Default QA's Package update policy proposal

On Tue, 2010-03-09 at 19:38 +0100, Michael Schwendt wrote:

> > Please provide details on what's mad about Kamil's proposal.
>
> Here:
>
> | The package updates must spend at least 14 days [1] in the
> | 'updates-testing' repository, or at least 7 days [1] provided they have
> | karma of at least 3 [1] and no negative feedback. Only after that the
> | package maintainer may submit them to the 'updates' repository.
>
> Even under consideration of [1], it's the same system that doesn't work
> for me and won't work for me.

Again, the actual criteria used are completely up for discussion. They
don't even have to be to do with Bodhi karma, necessarily. It's just a
placeholder. The key point is just that we provide the option for there
to be a filter point between updates-testing and updates. The nature of
the filtering is not decided.

> Under some circumstances it would be justified to overrule negative
> feedback even.

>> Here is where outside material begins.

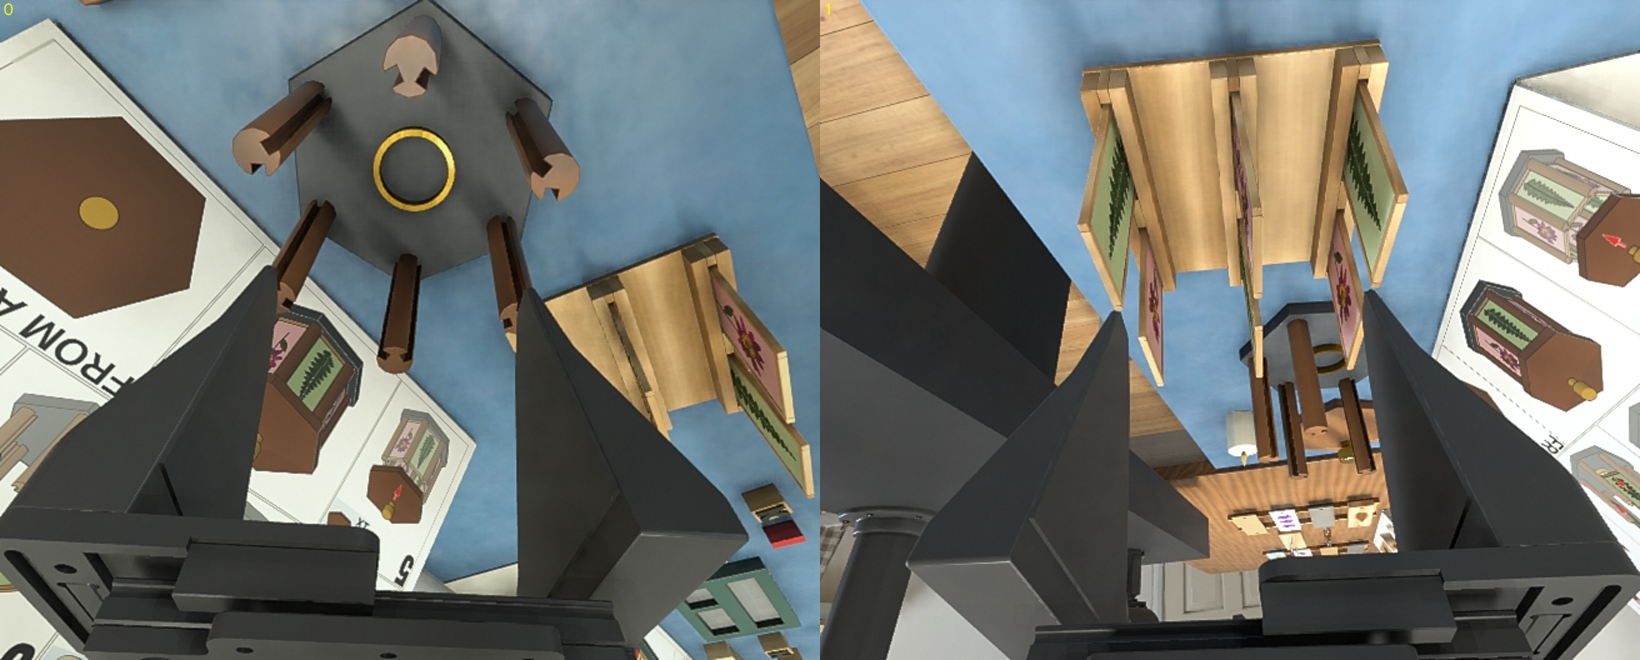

E.g. if it's a user who just wants to block a good update
> because of his pet peeve.

That's why Kamil quickly added the 'Exception process' section before
sending the proposal to this list, just to make it clear that we
envisage there would be an exception process for cases where the policy
should be circumvented. We didn't really get time to fill in the
details, but we did want it to be clear that there should be a process
for that.

> > The proposal isn't really about expanding testing activities, it's about
> > formally codifying how the updates process is actually supposed to work.
>
> It isn't a snapshot of how it works currently, though.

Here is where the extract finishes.